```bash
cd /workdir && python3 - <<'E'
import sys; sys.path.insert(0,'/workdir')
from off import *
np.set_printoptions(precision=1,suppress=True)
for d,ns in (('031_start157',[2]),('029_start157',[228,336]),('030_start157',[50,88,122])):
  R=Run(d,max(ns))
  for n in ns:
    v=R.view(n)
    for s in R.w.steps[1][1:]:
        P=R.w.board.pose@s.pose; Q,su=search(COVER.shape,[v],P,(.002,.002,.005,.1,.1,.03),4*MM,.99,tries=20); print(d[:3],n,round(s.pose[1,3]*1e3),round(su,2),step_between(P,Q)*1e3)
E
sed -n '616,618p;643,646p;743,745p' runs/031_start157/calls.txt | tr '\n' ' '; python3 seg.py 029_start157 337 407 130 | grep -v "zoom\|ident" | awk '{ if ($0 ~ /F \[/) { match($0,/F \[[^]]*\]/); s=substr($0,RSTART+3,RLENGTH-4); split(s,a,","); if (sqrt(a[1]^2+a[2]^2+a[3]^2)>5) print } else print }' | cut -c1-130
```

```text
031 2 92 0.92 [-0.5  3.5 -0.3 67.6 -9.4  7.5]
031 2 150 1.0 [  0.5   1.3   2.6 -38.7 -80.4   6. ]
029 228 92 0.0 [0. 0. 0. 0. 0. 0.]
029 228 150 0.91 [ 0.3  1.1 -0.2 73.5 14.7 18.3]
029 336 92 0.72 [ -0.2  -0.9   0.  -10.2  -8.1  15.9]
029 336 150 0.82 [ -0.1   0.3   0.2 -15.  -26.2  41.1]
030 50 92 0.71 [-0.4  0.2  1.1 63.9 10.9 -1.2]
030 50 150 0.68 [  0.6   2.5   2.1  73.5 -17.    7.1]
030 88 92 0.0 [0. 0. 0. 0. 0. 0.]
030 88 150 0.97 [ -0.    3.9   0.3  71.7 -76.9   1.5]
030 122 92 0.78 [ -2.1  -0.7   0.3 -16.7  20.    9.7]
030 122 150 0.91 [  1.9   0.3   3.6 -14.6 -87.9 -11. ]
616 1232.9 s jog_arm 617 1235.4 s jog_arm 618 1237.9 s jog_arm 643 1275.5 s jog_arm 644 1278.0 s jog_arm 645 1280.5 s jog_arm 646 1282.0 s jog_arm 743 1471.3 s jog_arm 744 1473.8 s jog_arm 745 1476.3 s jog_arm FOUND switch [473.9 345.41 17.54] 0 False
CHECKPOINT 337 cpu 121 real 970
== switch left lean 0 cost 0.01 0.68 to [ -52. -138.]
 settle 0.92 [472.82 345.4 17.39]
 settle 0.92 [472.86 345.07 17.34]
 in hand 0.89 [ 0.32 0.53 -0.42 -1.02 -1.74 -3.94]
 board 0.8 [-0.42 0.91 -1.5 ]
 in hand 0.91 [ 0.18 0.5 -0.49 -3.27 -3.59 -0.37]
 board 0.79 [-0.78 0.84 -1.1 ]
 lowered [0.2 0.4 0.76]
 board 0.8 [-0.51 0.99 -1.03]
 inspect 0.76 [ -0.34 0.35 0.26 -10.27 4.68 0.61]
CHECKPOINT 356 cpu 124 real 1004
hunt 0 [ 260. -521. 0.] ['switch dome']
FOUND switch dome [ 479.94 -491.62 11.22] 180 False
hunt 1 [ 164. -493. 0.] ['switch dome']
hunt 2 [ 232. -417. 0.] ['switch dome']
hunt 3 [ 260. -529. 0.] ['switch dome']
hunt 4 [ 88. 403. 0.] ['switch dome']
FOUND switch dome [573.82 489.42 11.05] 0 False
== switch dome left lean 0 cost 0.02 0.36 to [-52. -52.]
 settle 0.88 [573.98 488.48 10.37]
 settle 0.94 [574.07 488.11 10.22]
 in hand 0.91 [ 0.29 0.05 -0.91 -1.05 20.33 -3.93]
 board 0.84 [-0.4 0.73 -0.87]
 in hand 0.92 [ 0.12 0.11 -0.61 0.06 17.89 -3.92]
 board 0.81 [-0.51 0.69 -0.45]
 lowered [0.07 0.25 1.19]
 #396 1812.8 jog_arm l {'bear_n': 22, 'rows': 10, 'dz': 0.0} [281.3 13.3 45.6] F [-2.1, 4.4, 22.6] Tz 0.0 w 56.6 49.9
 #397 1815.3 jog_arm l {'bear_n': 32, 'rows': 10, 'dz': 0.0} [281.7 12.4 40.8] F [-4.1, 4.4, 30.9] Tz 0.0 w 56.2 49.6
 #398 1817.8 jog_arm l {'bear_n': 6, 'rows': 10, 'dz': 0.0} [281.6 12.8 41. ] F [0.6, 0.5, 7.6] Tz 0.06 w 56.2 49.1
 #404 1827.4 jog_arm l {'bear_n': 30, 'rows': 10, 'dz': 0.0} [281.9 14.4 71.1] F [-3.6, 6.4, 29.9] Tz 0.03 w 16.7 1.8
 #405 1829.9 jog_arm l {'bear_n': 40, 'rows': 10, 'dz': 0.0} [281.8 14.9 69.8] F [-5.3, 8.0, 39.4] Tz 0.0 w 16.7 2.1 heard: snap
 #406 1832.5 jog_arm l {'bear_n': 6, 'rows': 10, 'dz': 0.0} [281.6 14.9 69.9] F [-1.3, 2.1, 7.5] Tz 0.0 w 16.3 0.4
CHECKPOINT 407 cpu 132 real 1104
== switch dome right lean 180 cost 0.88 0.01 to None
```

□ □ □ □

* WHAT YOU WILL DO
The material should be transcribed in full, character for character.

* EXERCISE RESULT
```bash
cd /workdir && python3 - <<'E'
import sys; sys.path.insert(0,'/workdir')
from off import *
np.set_printoptions(precision=1,suppress=True)
for d,ns in (('031_start157',[2]),('029_start157',[228,336]),('030_start157',[50,88,122])):
  R=Run(d,max(ns))
  for n in ns:
    v=R.view(n)
    for s in R.w.steps[1][1:]:
        P=R.w.board.pose@s.pose; Q,su=search(COVER.shape,[v],P,(.002,.002,.005,.1,.1,.03),4*MM,.99,tries=20); print(d[:3],n,round(s.pose[1,3]*1e3),round(su,2),step_between(P,Q)*1e3)
E
sed -n '616,618p;643,646p;743,745p' runs/031_start157/calls.txt | tr '\n' ' '; python3 seg.py 029_start157 337 407 130 | grep -v "zoom\|ident" | awk '{ if ($0 ~ /F \[/) { match($0,/F \[[^]]*\]/); s=substr($0,RSTART+3,RLENGTH-4); split(s,a,","); if (sqrt(a[1]^2+a[2]^2+a[3]^2)>5) print } else print }' | cut -c1-130
```

```text
031 2 92 0.92 [-0.5  3.5 -0.3 67.6 -9.4  7.5]
031 2 150 1.0 [  0.5   1.3   2.6 -38.7 -80.4   6. ]
029 228 92 0.0 [0. 0. 0. 0. 0. 0.]
029 228 150 0.91 [ 0.3  1.1 -0.2 73.5 14.7 18.3]
029 336 92 0.72 [ -0.2  -0.9   0.  -10.2  -8.1  15.9]
029 336 150 0.82 [ -0.1   0.3   0.2 -15.  -26.2  41.1]
030 50 92 0.71 [-0.4  0.2  1.1 63.9 10.9 -1.2]
030 50 150 0.68 [  0.6   2.5   2.1  73.5 -17.    7.1]
030 88 92 0.0 [0. 0. 0. 0. 0. 0.]
030 88 150 0.97 [ -0.    3.9   0.3  71.7 -76.9   1.5]
030 122 92 0.78 [ -2.1  -0.7   0.3 -16.7  20.    9.7]
030 122 150 0.91 [  1.9   0.3   3.6 -14.6 -87.9 -11. ]
616 1232.9 s jog_arm 617 1235.4 s jog_arm 618 1237.9 s jog_arm 643 1275.5 s jog_arm 644 1278.0 s jog_arm 645 1280.5 s jog_arm 646 1282.0 s jog_arm 743 1471.3 s jog_arm 744 1473.8 s jog_arm 745 1476.3 s jog_arm FOUND switch [473.9 345.41 17.54] 0 False
CHECKPOINT 337 cpu 121 real 970
== switch left lean 0 cost 0.01 0.68 to [ -52. -138.]
 settle 0.92 [472.82 345.4 17.39]
 settle 0.92 [472.86 345.07 17.34]
 in hand 0.89 [ 0.32 0.53 -0.42 -1.02 -1.74 -3.94]
 board 0.8 [-0.42 0.91 -1.5 ]
 in hand 0.91 [ 0.18 0.5 -0.49 -3.27 -3.59 -0.37]
 board 0.79 [-0.78 0.84 -1.1 ]
 lowered [0.2 0.4 0.76]
 board 0.8 [-0.51 0.99 -1.03]
 inspect 0.76 [ -0.34 0.35 0.26 -10.27 4.68 0.61]
CHECKPOINT 356 cpu 124 real 1004
hunt 0 [ 260. -521. 0.] ['switch dome']
FOUND switch dome [ 479.94 -491.62 11.22] 180 False
hunt 1 [ 164. -493. 0.] ['switch dome']
hunt 2 [ 232. -417. 0.] ['switch dome']
hunt 3 [ 260. -529. 0.] ['switch dome']
hunt 4 [ 88. 403. 0.] ['switch dome']
FOUND switch dome [573.82 489.42 11.05] 0 False
== switch dome left lean 0 cost 0.02 0.36 to [-52. -52.]
 settle 0.88 [573.98 488.48 10.37]
 settle 0.94 [574.07 488.11 10.22]
 in hand 0.91 [ 0.29 0.05 -0.91 -1.05 20.33 -3.93]
 board 0.84 [-0.4 0.73 -0.87]
 in hand 0.92 [ 0.12 0.11 -0.61 0.06 17.89 -3.92]
 board 0.81 [-0.51 0.69 -0.45]
 lowered [0.07 0.25 1.19]
 #396 1812.8 jog_arm l {'bear_n': 22, 'rows': 10, 'dz': 0.0} [281.3 13.3 45.6] F [-2.1, 4.4, 22.6] Tz 0.0 w 56.6 49.9
 #397 1815.3 jog_arm l {'bear_n': 32, 'rows': 10, 'dz': 0.0} [281.7 12.4 40.8] F [-4.1, 4.4, 30.9] Tz 0.0 w 56.2 49.6
 #398 1817.8 jog_arm l {'bear_n': 6, 'rows': 10, 'dz': 0.0} [281.6 12.8 41. ] F [0.6, 0.5, 7.6] Tz 0.06 w 56.2 49.1
 #404 1827.4 jog_arm l {'bear_n': 30, 'rows': 10, 'dz': 0.0} [281.9 14.4 71.1] F [-3.6, 6.4, 29.9] Tz 0.03 w 16.7 1.8
 #405 1829.9 jog_arm l {'bear_n': 40, 'rows': 10, 'dz': 0.0} [281.8 14.9 69.8] F [-5.3, 8.0, 39.4] Tz 0.0 w 16.7 2.1 heard: snap
 #406 1832.5 jog_arm l {'bear_n': 6, 'rows': 10, 'dz': 0.0} [281.6 14.9 69.9] F [-1.3, 2.1, 7.5] Tz 0.0 w 16.3 0.4
CHECKPOINT 407 cpu 132 real 1104
== switch dome right lean 180 cost 0.88 0.01 to None
```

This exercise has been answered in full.